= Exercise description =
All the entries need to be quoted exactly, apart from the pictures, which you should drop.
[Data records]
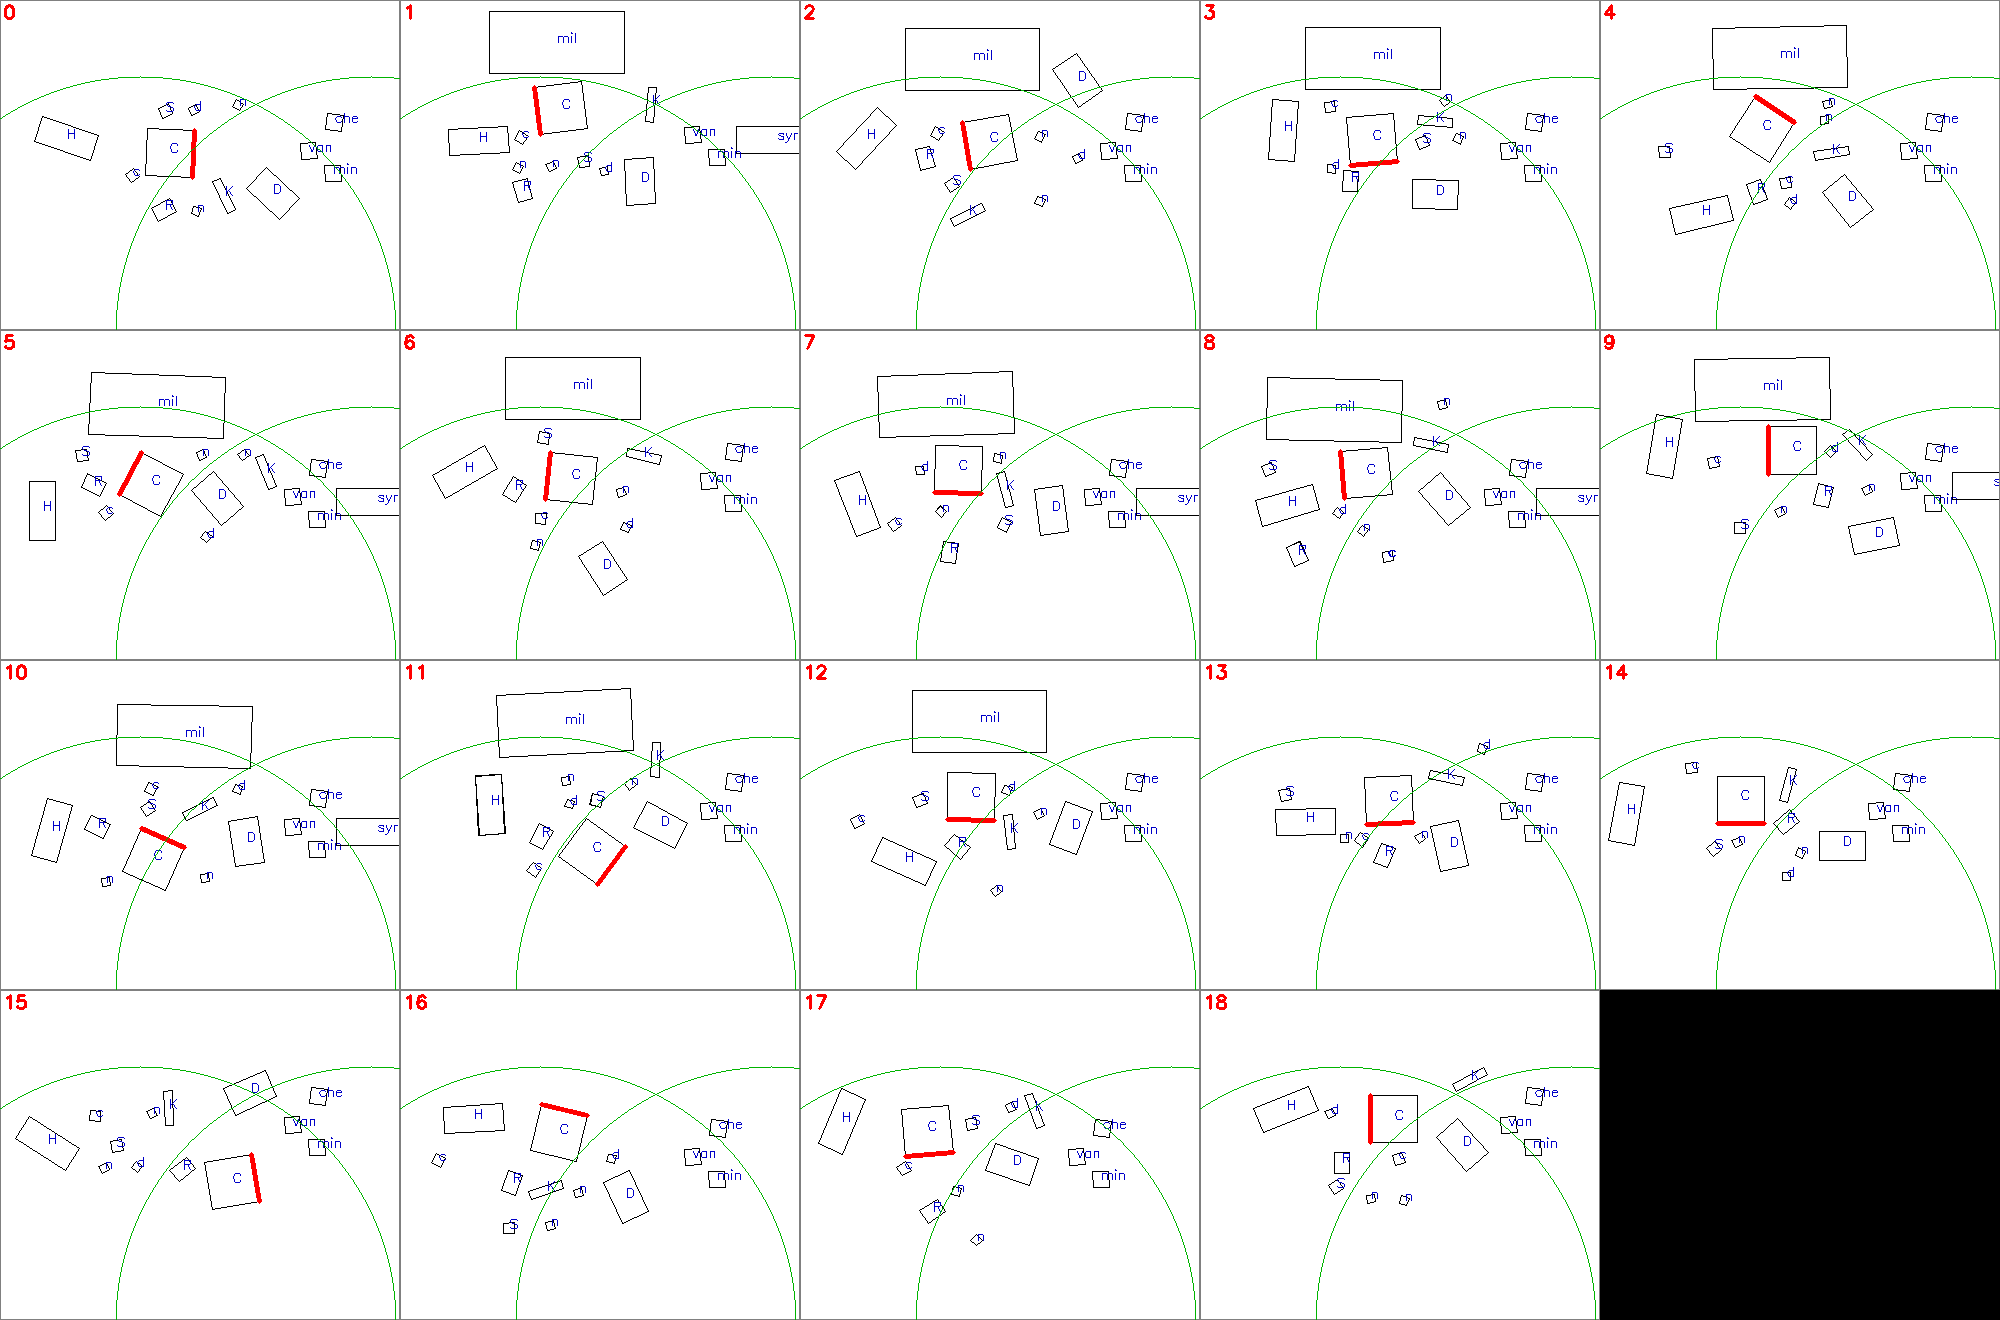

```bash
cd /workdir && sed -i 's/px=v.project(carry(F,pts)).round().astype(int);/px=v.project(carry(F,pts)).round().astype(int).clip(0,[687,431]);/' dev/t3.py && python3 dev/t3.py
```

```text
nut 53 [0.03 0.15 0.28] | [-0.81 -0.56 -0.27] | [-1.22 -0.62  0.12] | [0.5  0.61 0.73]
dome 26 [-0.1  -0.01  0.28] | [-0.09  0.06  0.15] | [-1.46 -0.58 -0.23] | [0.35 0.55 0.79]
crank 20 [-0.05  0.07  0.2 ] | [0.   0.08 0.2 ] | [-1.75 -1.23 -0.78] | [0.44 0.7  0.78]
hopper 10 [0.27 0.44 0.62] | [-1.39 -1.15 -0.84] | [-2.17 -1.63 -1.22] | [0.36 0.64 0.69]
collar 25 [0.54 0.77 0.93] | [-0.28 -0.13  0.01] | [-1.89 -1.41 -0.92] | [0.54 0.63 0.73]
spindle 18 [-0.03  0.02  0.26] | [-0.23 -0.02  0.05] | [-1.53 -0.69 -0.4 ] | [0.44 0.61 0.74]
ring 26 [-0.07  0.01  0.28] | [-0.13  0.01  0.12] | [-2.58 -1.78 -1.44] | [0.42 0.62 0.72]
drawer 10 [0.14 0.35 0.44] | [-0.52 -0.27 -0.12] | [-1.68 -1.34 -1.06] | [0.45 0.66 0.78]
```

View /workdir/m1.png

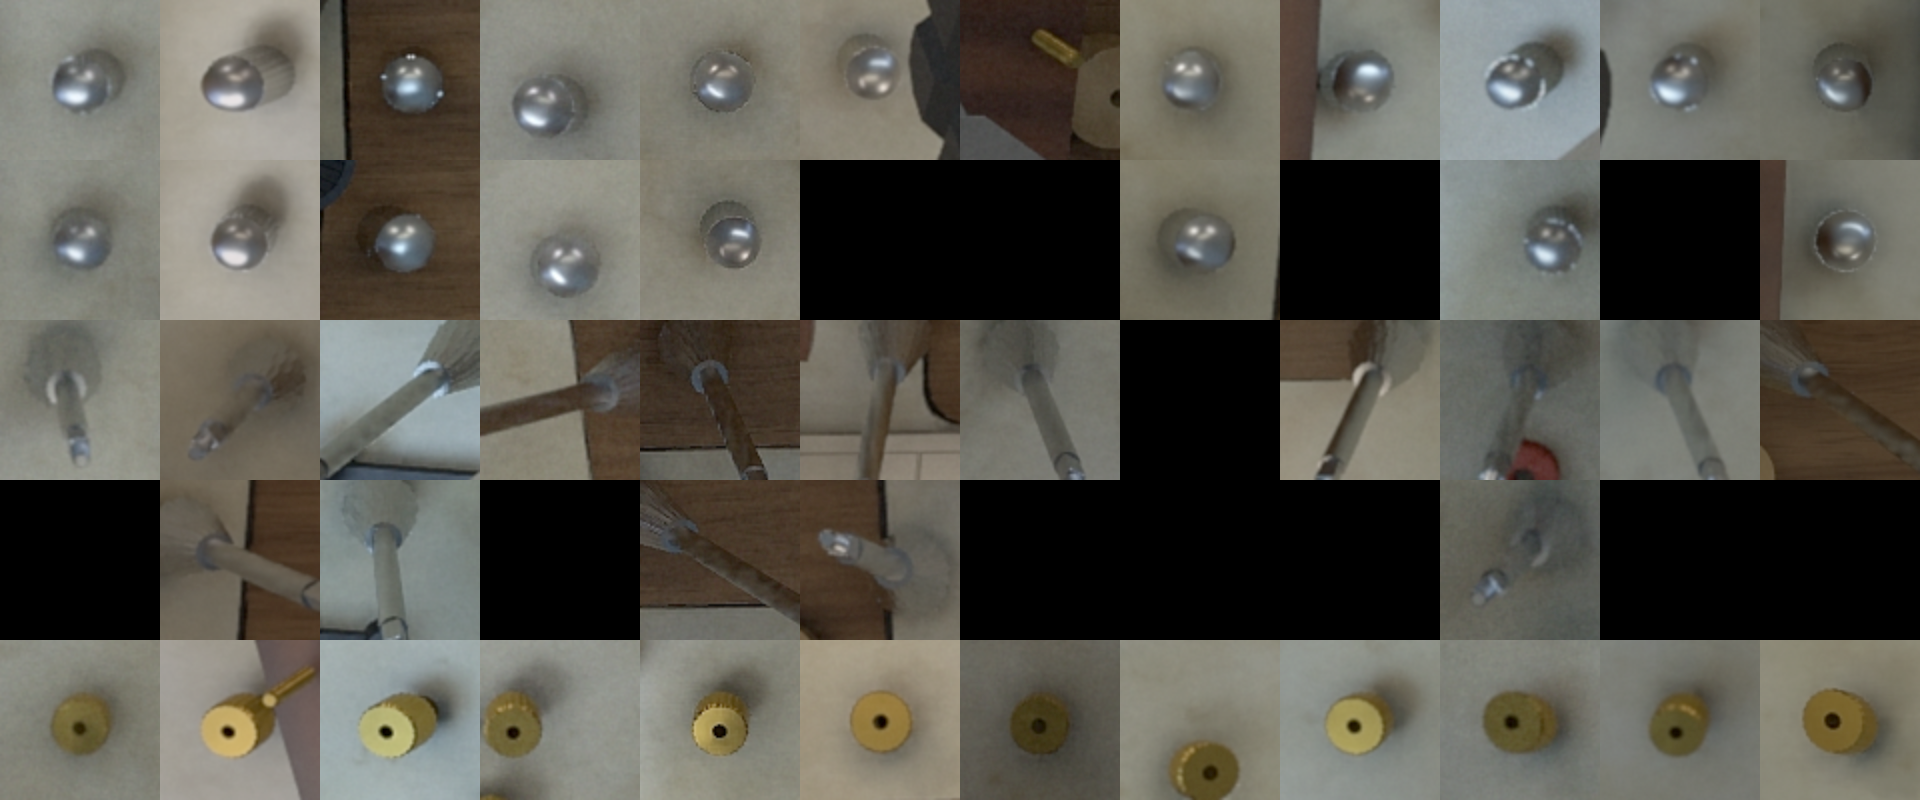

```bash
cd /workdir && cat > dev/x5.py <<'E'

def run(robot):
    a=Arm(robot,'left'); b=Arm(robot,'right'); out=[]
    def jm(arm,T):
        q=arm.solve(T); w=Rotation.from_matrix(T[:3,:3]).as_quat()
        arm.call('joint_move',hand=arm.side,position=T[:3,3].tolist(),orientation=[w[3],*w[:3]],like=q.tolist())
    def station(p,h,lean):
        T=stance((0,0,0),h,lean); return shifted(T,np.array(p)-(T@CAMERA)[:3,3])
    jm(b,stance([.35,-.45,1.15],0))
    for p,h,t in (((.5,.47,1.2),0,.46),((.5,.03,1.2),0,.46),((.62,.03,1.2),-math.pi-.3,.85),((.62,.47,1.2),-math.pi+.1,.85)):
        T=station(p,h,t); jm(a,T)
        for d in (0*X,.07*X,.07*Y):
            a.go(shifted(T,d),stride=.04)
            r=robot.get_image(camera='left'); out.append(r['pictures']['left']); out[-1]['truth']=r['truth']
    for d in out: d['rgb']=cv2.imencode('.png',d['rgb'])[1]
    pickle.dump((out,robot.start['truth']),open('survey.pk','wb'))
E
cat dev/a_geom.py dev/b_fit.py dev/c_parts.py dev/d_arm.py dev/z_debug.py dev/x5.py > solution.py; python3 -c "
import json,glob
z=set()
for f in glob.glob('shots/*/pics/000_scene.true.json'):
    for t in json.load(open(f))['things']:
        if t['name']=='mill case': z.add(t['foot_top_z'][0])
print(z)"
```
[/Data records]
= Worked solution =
```bash
cd /workdir && sed -i 's/px=v.project(carry(F,pts)).round().astype(int);/px=v.project(carry(F,pts)).round().astype(int).clip(0,[687,431]);/' dev/t3.py && python3 dev/t3.py
```

```text
nut 53 [0.03 0.15 0.28] | [-0.81 -0.56 -0.27] | [-1.22 -0.62  0.12] | [0.5  0.61 0.73]
dome 26 [-0.1  -0.01  0.28] | [-0.09  0.06  0.15] | [-1.46 -0.58 -0.23] | [0.35 0.55 0.79]
crank 20 [-0.05  0.07  0.2 ] | [0.   0.08 0.2 ] | [-1.75 -1.23 -0.78] | [0.44 0.7  0.78]
hopper 10 [0.27 0.44 0.62] | [-1.39 -1.15 -0.84] | [-2.17 -1.63 -1.22] | [0.36 0.64 0.69]
collar 25 [0.54 0.77 0.93] | [-0.28 -0.13  0.01] | [-1.89 -1.41 -0.92] | [0.54 0.63 0.73]
spindle 18 [-0.03  0.02  0.26] | [-0.23 -0.02  0.05] | [-1.53 -0.69 -0.4 ] | [0.44 0.61 0.74]
ring 26 [-0.07  0.01  0.28] | [-0.13  0.01  0.12] | [-2.58 -1.78 -1.44] | [0.42 0.62 0.72]
drawer 10 [0.14 0.35 0.44] | [-0.52 -0.27 -0.12] | [-1.68 -1.34 -1.06] | [0.45 0.66 0.78]
```

View /workdir/m1.png


```bash
cd /workdir && cat > dev/x5.py <<'E'

def run(robot):
    a=Arm(robot,'left'); b=Arm(robot,'right'); out=[]
    def jm(arm,T):
        q=arm.solve(T); w=Rotation.from_matrix(T[:3,:3]).as_quat()
        arm.call('joint_move',hand=arm.side,position=T[:3,3].tolist(),orientation=[w[3],*w[:3]],like=q.tolist())
    def station(p,h,lean):
        T=stance((0,0,0),h,lean); return shifted(T,np.array(p)-(T@CAMERA)[:3,3])
    jm(b,stance([.35,-.45,1.15],0))
    for p,h,t in (((.5,.47,1.2),0,.46),((.5,.03,1.2),0,.46),((.62,.03,1.2),-math.pi-.3,.85),((.62,.47,1.2),-math.pi+.1,.85)):
        T=station(p,h,t); jm(a,T)
        for d in (0*X,.07*X,.07*Y):
            a.go(shifted(T,d),stride=.04)
            r=robot.get_image(camera='left'); out.append(r['pictures']['left']); out[-1]['truth']=r['truth']
    for d in out: d['rgb']=cv2.imencode('.png',d['rgb'])[1]
    pickle.dump((out,robot.start['truth']),open('survey.pk','wb'))
E
cat dev/a_geom.py dev/b_fit.py dev/c_parts.py dev/d_arm.py dev/z_debug.py dev/x5.py > solution.py; python3 -c "
import json,glob
z=set()
for f in glob.glob('shots/*/pics/000_scene.true.json'):
    for t in json.load(open(f))['things']:
        if t['name']=='mill case': z.add(t['foot_top_z'][0])
print(z)"
```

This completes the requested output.